Çalışmalar içinde gelişen farkındalık öylesine gelişti ki, “Namusuna toz kondurmayan,” tipik köy erkeği Mamet’in ağzından, “Arkadaşlar, evi jandarma basabilir, o durumda bizim odaya geçip ev sahibi gibi” davranmamızı önermiş, “Jandarma beni sizin yerine alıp götürsün” diyecek kadar asil bir ruh kazanmıştı. Vakitsiz girilip çıkılan evlerin kapılarının özveriyle açılmasında kadınlar belirleyici olmuştu. Pazarcık köylü hareketi bir yönüyle kadın hareketiydi. Çok sayıda kişilikli kadın devrimci yetişti. Bunlardan bir de Mehmet Çetin’in sevgili eşi Fatma idi. Kişiliği, açık sözlülüğü ve karakteriyle Fatma Çetin’in eşinden geri kalır yanı yoktu. 

Mehmet Çetin’in cenazesi, Mayıs 1978. Pazarcık. Fotoğraf: Aykut Töleğen

PAZARCIK KÖYLÜ HAREKETİ VE ETKİLERİ

Mehmet Çetin gibi sıradan, topraksız köylülerin gelişmesi ve devrimci mücadele içinde önder konumlara yükselmesi, köylerde önemli değişimlere yol açtı. Köylerde isimler bile değişmeye başladı. Eski geri kültürel değerlerin etkisini yitirmeye başladığı bir dönem yaşandı.  Pazarcık köylerinde başlayan gelişme, bölgede dengelerin değişimini de etkiledi.
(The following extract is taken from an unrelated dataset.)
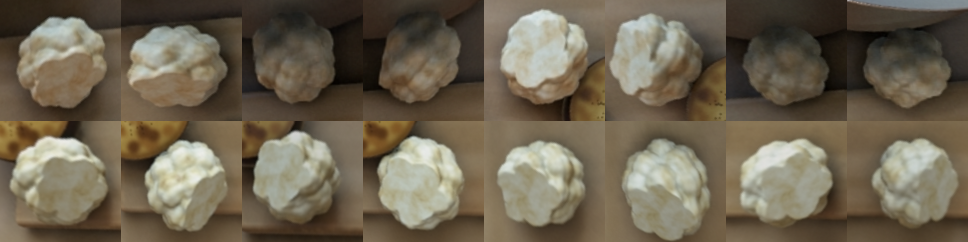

Özellikle Maraş il merkezinde zaman zaman ortaya çıkan provokatif gericiliğin ürkmeye başladığı bir döneme tanık olduk. Çeşitli çalışmalar ve kampanyalarla gelişmeler hızlandı. Aydınlık Gazetesi kampanyası maddi getirisi yüksek bir kampanyaya dönüşmesi devrimci özverinin bir sonucuydu. Kampanyaları devrimci eylemler izledi. TİKP’in örgütlediği İskenderun-Adana arası büyük yürüyüş ve mitingine Çetin de dahil, geniş bir arkadaş kitlesi katılmıştı. Devrimci köylü hareketinin içinde yetişen arkadaşlar, günümüzde Avrupa’nın pek çok ülkesinde devrimci yaşam tarzını sürdürmeye devam ediyor. Bir bütün olarak bakıldığında Pazarcık köylü hareketi, Türkiye devrimci mücadelesine çok yönlü katkılar ve etkiler yaptığı görülür. 

MEHMET ÇETİN’İN KAYBI

Mehmet Çetin, çok genç ve yararlı olabileceği bir dönemde, kendi hatası sonucu yaşamdan koparıldı. Anlamı olmayan, geri arkadaşlık duygusu onu tutsak aldı. Gerçeklere uymayan “yiğitlik-mertlik” duygusunun kurbanı oldu. Dr. Doğu Perinçek’in 44 yıl önce ifade ettiği gibi “kafasında mermilerle toprağa” düştü. 

Mehmet Çetin vurulmadan bir hafta önce, komşu köyden yakın arkadaşı Salman Erol, Aydınlık gazetesini dağıtırken bir kaza sonucu yaşamını yitirmişti. Bu iki arkadaşın arka arkaya ölümü, adeta yeni ve daha zor bir dönemin habercisi olmuştu. Bu iki arkadaşın ölümünden birkaç ay sonra bölge çapında Gladyo provokasyonları ve PKK saldırılarının eş zamanlı başlaması dikkat çekiciydi. 

Ölümünün üzerinden 44 yıl geçti. Onun kafasında taşıdığı mermiler, 44 yıl sonra bize de acı veriyor. Mehmet Çetin’in karakteri, çalışkanlığı ve özverisiyle saygılarımızı fazlasıyla hak ediyor.